Modeling Urban Surface Runoff in Tropical Watersheds Using the SCS-CN Method on Google Earth Engine: Case of the Gourou Basin
KANGA Kouamé Elyass
*
Environmental Sciences and Technologies Laboratory, Université Jean Lorougnon Guédé, Daloa, Côte d'Ivoire.
KOUASSI Kouakou Hervé
Environmental Sciences and Technologies Laboratory, Université Jean Lorougnon Guédé, Daloa, Côte d'Ivoire.
TANOH Kouakou Jean- Claude
Environmental Sciences and Technologies Laboratory, Université Jean Lorougnon Guédé, Daloa, Côte d'Ivoire.
KONAN Yao Emile Desmond
Environmental Sciences and Technologies Laboratory, Université Jean Lorougnon Guédé, Daloa, Côte d'Ivoire.
KONAN-WAIDHET Arthur Brice
Environmental Sciences and Technologies Laboratory, Université Jean Lorougnon Guédé, Daloa, Côte d'Ivoire.

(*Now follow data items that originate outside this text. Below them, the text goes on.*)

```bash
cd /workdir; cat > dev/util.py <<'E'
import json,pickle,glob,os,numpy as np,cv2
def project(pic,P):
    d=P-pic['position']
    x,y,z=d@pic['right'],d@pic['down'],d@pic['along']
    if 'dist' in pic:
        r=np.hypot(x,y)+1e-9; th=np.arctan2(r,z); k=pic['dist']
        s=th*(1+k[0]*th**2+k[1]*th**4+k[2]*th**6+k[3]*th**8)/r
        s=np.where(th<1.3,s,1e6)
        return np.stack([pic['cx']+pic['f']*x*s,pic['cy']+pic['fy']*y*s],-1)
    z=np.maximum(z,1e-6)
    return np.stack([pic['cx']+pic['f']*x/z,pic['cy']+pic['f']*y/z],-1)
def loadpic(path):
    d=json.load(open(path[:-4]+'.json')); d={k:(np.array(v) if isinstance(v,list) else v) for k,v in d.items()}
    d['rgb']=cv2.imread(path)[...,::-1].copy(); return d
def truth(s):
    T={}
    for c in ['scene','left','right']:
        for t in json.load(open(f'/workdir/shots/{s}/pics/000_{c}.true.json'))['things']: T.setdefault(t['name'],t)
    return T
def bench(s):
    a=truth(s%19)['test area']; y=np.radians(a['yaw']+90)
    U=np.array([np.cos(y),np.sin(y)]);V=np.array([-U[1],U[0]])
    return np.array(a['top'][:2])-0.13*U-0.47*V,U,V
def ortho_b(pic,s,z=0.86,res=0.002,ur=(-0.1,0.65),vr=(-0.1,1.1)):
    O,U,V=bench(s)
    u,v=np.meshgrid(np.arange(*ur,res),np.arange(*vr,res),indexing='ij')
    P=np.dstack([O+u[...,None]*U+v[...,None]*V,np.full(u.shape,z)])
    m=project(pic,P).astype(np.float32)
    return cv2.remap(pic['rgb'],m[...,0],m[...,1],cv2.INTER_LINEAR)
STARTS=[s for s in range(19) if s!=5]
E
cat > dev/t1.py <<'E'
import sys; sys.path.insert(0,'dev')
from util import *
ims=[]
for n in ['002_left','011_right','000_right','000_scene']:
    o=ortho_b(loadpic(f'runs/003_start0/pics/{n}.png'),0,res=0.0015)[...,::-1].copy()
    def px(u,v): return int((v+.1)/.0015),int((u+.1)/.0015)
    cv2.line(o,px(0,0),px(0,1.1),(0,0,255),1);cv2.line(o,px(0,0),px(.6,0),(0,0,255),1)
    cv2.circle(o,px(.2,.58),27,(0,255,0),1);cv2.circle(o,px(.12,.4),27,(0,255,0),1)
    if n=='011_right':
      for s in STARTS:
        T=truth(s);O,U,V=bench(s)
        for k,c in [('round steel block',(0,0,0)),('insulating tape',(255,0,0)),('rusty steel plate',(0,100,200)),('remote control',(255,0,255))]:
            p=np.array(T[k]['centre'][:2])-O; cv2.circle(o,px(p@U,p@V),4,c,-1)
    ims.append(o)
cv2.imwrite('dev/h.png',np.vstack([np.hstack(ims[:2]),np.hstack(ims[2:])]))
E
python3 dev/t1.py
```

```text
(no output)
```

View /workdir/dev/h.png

*Author to whom correspondence should be addressed.
Abstract
The Gourou watershed, located in the metropolitan region of Abidjan, is highly vulnerable to flooding due to rapid urbanization and the increasing frequency of extreme rainfall events. To address the challenge of runoff estimation in this ungauged tropical urban basin, this study develops and applies an innovative, spatially explicit methodology that quantifies surface runoff through the Soil Conservation Service Curve Number (SCS-CN) method, integrating pedological characteristics (soil textures) and dynamic land use patterns.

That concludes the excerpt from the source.